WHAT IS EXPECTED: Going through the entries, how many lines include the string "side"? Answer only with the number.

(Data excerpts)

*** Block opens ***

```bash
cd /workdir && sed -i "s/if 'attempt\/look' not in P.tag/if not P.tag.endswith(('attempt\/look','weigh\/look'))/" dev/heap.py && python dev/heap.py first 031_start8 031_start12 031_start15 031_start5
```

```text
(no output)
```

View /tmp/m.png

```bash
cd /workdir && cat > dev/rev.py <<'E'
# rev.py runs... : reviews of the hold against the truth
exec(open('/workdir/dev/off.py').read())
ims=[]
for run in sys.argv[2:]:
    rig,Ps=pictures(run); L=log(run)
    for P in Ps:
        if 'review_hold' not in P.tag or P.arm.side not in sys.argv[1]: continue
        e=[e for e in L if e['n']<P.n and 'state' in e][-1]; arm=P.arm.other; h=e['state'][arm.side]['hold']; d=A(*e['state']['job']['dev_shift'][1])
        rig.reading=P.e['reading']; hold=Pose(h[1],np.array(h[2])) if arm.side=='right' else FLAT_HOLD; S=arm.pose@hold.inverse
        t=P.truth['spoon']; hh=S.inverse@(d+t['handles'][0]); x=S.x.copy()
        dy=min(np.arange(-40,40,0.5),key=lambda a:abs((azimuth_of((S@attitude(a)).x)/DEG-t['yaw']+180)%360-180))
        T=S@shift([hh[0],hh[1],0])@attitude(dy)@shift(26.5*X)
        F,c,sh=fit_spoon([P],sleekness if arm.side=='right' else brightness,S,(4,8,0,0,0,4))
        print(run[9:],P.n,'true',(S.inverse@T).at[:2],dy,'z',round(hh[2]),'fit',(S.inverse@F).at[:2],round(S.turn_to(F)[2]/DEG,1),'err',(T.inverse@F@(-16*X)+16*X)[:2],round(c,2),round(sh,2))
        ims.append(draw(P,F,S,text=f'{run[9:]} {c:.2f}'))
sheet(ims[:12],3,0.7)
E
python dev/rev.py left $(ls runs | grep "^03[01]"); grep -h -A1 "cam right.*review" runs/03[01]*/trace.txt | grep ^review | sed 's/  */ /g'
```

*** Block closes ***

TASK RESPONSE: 4